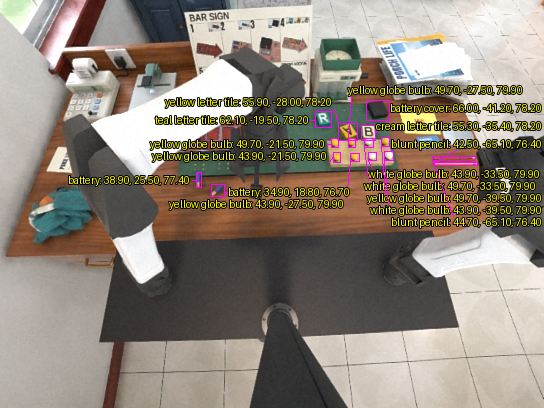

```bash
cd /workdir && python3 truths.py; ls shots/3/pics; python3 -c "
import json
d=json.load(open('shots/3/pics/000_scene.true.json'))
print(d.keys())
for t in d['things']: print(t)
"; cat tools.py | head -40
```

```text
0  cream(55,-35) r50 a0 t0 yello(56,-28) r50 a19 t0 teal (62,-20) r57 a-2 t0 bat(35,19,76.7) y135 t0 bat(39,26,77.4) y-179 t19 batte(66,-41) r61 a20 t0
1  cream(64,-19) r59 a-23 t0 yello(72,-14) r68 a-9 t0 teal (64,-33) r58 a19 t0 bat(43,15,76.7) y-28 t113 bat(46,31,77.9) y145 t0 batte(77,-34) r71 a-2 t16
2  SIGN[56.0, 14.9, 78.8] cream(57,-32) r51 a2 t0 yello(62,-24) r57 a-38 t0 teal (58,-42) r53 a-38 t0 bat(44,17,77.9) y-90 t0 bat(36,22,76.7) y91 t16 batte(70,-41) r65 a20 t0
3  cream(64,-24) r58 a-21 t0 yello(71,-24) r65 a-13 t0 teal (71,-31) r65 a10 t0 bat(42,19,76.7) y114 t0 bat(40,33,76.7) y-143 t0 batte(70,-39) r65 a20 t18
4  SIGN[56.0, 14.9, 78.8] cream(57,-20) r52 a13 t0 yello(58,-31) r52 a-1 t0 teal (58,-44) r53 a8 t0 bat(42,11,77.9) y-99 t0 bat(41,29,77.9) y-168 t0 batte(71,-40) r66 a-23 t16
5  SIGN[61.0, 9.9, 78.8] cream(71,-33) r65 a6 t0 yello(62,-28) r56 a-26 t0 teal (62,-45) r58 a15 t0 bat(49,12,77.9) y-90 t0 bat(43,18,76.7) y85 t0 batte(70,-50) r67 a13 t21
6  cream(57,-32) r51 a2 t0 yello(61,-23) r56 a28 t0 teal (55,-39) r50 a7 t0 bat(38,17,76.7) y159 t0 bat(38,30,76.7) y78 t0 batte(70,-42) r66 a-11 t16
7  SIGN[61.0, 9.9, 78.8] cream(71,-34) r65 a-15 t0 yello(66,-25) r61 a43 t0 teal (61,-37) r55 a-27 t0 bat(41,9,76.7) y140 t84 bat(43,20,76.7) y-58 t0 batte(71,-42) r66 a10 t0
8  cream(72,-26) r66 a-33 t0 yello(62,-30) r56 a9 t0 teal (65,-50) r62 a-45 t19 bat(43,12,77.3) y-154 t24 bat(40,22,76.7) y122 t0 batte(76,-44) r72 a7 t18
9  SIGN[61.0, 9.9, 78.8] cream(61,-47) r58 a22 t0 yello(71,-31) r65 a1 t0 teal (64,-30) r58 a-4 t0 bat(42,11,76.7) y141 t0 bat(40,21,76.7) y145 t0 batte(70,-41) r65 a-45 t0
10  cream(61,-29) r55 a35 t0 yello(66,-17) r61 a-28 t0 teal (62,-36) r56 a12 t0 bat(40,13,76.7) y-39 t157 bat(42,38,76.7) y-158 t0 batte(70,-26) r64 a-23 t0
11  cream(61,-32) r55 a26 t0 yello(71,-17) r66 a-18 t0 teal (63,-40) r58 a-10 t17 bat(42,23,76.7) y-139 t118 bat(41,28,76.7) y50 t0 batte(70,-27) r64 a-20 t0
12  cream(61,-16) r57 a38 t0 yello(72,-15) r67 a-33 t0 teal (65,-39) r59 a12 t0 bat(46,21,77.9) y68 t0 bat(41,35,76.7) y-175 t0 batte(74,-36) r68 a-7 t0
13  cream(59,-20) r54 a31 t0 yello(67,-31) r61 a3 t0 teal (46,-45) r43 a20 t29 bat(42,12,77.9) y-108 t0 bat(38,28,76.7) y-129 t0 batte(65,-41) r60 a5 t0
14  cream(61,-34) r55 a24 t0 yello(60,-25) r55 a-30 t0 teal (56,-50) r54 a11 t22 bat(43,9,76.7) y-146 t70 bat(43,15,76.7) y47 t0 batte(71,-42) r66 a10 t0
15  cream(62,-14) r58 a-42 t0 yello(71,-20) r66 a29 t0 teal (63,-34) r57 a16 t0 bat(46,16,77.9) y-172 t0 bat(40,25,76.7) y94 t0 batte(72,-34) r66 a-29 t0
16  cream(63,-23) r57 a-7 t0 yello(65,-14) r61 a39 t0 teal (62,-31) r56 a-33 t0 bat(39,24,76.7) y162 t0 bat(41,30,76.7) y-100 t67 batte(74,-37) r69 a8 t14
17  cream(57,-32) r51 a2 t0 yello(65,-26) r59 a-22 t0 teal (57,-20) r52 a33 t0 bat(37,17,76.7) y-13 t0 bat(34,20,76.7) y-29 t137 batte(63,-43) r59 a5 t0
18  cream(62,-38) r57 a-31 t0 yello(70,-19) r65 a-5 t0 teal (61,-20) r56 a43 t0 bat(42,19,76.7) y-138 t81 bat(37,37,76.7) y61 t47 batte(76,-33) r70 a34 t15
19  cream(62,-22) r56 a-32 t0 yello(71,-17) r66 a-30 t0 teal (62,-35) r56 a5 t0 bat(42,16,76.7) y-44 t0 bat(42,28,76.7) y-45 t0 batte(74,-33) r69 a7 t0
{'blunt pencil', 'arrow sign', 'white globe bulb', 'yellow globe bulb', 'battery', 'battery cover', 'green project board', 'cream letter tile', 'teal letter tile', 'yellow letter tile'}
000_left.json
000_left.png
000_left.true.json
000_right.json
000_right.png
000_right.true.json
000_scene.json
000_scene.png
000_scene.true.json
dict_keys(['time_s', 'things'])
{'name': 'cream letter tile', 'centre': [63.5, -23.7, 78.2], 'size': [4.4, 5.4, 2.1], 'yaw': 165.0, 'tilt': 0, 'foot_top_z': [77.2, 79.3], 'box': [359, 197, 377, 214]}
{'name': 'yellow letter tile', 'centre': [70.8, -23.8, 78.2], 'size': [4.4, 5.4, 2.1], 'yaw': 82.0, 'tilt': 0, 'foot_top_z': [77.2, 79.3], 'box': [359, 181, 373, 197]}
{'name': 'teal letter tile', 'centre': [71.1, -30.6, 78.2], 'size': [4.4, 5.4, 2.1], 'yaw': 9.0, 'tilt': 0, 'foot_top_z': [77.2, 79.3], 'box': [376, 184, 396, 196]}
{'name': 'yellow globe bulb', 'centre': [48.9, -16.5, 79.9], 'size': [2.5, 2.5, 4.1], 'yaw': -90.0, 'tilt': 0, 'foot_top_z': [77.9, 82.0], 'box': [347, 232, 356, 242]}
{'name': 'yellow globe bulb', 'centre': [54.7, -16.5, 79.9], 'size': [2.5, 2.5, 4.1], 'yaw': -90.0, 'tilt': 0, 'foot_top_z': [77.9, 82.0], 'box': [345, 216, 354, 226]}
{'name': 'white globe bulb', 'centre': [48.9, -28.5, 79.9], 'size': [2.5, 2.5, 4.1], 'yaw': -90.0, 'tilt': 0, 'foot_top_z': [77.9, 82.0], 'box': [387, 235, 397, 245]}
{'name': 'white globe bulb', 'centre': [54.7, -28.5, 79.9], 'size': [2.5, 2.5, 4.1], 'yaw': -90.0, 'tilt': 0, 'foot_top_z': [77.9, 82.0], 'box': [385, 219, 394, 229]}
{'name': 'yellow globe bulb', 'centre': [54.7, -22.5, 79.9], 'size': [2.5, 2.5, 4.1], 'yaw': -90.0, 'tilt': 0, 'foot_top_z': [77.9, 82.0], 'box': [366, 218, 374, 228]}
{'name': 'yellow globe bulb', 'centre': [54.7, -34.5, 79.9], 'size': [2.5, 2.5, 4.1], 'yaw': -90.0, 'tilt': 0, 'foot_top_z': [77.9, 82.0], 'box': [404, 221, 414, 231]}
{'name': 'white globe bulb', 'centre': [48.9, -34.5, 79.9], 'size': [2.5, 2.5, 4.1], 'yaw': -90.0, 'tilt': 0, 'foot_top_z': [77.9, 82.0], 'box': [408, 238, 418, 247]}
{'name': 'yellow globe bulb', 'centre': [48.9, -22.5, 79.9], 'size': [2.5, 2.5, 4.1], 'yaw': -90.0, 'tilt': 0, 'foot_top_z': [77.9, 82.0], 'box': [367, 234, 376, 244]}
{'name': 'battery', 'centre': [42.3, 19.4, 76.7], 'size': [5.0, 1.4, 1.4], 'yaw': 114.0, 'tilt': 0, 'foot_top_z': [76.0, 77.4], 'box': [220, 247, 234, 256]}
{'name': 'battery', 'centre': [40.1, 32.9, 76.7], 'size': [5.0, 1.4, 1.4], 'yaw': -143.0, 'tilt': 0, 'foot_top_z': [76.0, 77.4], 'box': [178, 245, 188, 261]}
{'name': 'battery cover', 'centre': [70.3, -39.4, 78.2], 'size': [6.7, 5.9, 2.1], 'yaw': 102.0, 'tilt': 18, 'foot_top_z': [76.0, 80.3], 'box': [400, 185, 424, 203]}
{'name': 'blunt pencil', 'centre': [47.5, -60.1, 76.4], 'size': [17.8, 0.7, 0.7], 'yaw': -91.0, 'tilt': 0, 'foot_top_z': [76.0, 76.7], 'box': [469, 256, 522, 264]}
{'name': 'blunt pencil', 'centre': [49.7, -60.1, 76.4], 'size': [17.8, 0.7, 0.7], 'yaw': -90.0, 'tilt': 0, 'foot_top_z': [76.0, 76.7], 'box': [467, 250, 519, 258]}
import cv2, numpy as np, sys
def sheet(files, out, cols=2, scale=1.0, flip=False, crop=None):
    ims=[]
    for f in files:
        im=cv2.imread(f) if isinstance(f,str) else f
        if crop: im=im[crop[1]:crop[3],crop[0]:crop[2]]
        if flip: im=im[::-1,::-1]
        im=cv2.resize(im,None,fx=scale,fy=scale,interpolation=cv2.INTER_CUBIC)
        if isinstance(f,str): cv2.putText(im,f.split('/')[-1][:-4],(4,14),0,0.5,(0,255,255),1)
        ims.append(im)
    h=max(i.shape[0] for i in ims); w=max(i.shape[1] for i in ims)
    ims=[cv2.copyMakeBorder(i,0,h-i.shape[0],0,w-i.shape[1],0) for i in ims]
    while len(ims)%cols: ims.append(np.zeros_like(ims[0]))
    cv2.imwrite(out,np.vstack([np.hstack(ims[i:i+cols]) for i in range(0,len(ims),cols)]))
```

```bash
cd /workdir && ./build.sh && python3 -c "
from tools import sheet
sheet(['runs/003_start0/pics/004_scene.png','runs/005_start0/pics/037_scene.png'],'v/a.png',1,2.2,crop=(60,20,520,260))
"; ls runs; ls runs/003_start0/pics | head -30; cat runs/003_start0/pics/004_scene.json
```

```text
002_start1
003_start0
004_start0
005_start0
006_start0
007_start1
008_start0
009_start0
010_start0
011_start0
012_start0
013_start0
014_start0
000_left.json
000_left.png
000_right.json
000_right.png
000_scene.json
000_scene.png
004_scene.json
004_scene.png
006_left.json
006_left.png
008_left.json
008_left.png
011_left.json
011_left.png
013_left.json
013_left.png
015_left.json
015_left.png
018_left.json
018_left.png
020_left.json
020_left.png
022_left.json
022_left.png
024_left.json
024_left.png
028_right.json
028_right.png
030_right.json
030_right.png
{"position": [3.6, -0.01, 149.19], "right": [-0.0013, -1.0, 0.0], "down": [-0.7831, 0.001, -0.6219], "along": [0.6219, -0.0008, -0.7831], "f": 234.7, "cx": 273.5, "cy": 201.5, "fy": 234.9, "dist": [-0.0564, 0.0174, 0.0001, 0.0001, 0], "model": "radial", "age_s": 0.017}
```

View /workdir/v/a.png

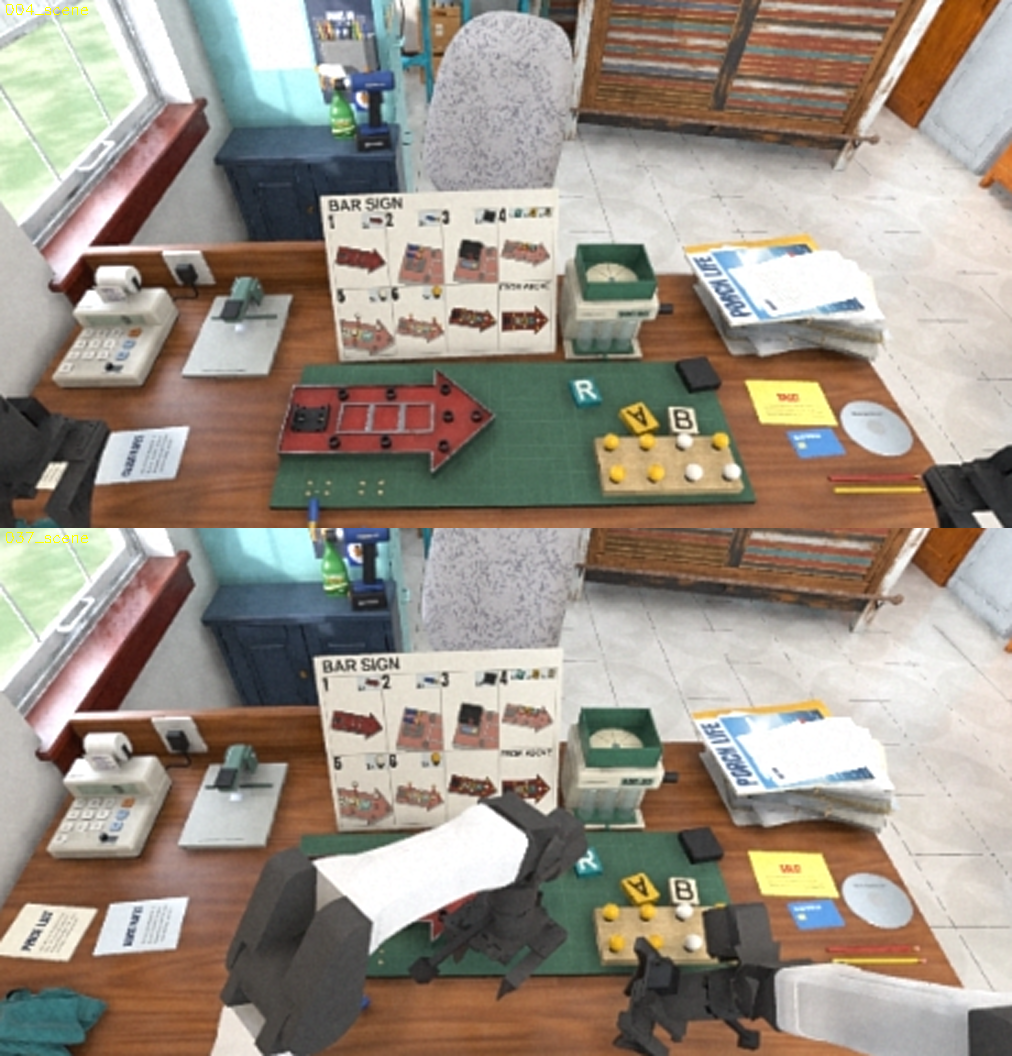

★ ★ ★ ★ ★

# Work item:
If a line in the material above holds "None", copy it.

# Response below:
def sheet(files, out, cols=2, scale=1.0, flip=False, crop=None):
        im=cv2.resize(im,None,fx=scale,fy=scale,interpolation=cv2.INTER_CUBIC)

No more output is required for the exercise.